Teens often feel like acne is the absolute worst thing in the world. They can’t fathom an affliction that could be more terrible than the one that covers their faces in red, white, and black spots, and they look forward to their twenties when it will all go away. Unfortunately, for nearly 30 percent of women and 20 percent of men, acne never seems to go away. Adult acne is as frustrating as it is mysterious: How can you still be developing pimples when your friends’ skin cleared years ago? Here’s some info about your continued struggle with acne as well as some best practices to keep your skin as clear as it was before puberty.
What Is Adult Acne?
Adult acne is exactly the same as adolescent acne. Sebaceous glands within the skin producea substance called sebum, an essential oil that protects your skin from drying out and prematurely aging. While sebum is absolutely necessary for skin health, sebaceous glands are particularly susceptible to hormonal changes, which mean they have the tendency to overproduce sebum during turbulent points in life. The excess sebum seeps into pores; however, contrary to popular belief, sebum itself isn’t what causes acne.
The problem is that sebum is particularly delectable to certain types of bacteria. The bacteria themselves also don’t necessarily cause breakouts. In fact, they live perennially on skin’s surface, but when they chase sebum into your skin’s pores, they trigger your immune system. The immune system inflames the skin and sends in white blood cells to combat the potential bacterial infection, which unhappy teens and adults see as the dreaded whitehead.
Why Does Adult Acne Happen?
Acne has various root causes, especially in adults. As previously stated, hormones are most often the culprits behind breakouts. An imbalance between male and female hormones (androgens and estrogens) can confuse the sebaceous glands, as can an excess of male hormones. Women usually experience these hormonal changes during certain phases of their menstrual cycles, during pregnancy, or during menopause. However, the modern world presents many stressors which can put the endocrine system (the body’s hormone regulator) in a tailspin, and much of our food contains unfamiliar hormones which can trigger bodily response.

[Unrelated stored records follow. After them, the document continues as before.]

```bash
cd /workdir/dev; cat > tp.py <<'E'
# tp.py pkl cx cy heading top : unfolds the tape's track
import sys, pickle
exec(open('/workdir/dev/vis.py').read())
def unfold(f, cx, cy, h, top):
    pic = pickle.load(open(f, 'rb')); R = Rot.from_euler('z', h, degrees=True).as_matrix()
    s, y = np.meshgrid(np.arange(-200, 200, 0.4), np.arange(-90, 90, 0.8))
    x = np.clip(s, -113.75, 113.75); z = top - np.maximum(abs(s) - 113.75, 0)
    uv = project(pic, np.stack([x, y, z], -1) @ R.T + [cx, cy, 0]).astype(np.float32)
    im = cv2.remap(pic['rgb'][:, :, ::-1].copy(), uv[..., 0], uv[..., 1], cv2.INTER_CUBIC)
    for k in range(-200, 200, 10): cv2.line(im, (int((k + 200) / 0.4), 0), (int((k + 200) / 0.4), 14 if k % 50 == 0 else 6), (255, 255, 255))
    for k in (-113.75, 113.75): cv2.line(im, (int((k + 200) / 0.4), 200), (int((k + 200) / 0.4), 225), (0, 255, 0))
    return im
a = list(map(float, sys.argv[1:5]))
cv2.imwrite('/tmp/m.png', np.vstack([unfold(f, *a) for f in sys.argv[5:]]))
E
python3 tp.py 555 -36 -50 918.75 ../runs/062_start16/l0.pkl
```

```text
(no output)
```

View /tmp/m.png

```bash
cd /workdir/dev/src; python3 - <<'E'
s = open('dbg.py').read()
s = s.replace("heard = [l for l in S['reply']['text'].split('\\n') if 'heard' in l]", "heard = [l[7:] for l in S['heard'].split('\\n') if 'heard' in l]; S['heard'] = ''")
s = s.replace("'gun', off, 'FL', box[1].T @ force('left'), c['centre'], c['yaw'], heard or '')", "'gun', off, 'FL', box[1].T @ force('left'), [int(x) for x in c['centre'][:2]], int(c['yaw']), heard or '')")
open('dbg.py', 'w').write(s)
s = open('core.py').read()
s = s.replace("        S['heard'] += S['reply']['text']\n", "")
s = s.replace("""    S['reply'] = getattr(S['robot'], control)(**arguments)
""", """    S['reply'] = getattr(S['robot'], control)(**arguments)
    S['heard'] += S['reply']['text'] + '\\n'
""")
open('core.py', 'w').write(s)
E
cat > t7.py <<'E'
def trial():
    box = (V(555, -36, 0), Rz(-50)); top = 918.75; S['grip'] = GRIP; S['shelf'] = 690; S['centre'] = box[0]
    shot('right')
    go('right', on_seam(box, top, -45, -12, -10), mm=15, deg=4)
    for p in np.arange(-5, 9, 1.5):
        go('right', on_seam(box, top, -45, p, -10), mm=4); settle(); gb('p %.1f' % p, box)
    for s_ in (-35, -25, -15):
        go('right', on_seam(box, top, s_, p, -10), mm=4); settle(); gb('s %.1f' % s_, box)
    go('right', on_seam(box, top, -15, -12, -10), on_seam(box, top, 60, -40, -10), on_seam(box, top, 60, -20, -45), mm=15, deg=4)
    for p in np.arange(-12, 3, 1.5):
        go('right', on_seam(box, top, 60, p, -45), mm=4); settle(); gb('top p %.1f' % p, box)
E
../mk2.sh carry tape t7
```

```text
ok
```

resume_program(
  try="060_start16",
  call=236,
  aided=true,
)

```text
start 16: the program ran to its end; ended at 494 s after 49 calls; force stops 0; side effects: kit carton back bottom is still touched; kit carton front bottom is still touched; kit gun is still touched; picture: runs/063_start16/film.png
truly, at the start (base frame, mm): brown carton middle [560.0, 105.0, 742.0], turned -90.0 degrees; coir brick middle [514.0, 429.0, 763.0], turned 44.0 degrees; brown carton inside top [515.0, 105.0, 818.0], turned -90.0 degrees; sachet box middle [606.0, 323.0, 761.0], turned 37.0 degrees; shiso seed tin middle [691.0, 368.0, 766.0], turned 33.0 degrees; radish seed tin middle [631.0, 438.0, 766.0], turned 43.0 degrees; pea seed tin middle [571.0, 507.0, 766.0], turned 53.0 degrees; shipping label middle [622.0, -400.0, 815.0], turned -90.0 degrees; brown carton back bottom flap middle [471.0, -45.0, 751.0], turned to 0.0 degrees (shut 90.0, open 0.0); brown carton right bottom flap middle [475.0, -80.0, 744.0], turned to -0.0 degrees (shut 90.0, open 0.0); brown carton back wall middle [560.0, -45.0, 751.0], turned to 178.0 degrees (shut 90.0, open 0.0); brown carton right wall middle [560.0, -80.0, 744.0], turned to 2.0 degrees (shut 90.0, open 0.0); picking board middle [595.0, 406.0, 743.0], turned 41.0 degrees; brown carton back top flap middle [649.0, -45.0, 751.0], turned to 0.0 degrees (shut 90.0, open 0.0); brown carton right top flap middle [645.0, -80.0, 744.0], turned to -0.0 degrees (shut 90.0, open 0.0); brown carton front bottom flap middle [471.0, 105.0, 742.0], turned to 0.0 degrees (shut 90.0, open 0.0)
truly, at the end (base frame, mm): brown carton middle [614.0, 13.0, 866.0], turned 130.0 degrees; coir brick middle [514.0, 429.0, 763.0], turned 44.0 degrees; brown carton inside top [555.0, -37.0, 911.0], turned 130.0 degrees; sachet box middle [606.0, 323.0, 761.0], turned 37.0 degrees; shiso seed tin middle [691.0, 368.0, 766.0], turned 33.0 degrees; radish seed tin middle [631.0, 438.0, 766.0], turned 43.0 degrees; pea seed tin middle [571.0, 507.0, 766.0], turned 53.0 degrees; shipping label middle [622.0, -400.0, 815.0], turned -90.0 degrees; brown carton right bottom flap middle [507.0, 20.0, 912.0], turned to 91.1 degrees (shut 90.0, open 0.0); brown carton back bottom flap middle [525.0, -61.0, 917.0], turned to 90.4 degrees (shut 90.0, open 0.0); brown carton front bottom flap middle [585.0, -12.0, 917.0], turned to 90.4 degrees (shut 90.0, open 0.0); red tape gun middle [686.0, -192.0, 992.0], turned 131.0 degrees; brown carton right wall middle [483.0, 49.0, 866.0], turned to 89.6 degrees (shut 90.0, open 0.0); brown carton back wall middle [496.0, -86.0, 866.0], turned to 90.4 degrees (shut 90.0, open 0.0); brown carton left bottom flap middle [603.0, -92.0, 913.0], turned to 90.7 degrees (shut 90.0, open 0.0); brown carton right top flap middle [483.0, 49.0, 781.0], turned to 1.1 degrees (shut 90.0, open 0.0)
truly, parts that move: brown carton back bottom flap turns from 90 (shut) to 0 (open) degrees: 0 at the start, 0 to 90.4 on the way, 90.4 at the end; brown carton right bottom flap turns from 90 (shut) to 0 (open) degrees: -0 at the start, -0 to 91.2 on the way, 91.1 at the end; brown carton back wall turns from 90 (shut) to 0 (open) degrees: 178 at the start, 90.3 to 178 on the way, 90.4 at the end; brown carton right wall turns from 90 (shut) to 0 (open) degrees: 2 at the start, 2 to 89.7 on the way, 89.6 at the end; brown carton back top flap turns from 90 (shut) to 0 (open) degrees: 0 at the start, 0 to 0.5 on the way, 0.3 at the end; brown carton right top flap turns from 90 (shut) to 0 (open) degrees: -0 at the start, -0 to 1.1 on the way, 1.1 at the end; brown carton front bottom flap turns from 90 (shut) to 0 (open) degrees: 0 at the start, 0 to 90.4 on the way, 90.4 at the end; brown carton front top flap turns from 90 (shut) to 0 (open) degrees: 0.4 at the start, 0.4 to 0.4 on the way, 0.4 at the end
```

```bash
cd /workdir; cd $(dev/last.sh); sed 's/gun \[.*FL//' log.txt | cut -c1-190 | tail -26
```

For some acne sufferers, hormones aren’t the problem at all. Some medications, either prescription or over-the-counter, can initiate breakouts. Corticosteroids are known to have this side effect. Additionally, some cosmetics act just like sebum, clogging pores and attracting bacteria, which means they cause pimples. One or more of these triggers could be the root cause of your annoying affliction.
How Do I Treat Adult Acne?
The important thing to learn is that your adult acne is completely manageable. Many adults feel their acne is untreatable because the same techniques they used as teens aren’t resolving their current condition — but teen acne products aren’t appropriate for adult skin. Common teen acne products use as much as 10 percent benzoyl peroxide or 2 percent salicylic acid to kill bacteria and wash away sebum, but that much of those ingredients is much too harsh for delicate adult face skin.
Luckily, most over-the-counter acne medications come in varying strengths to provide aid to different skin types. Adult acne sufferers should stick to benzoyl peroxide products in the 2 percent range and salicylic acid products around .5 percent. If these products still don’t clear up your breakouts, seek out the help of a dermatologist. He or she may be able to recommend certain practices and provide prescription acne treatments to clean up your skin.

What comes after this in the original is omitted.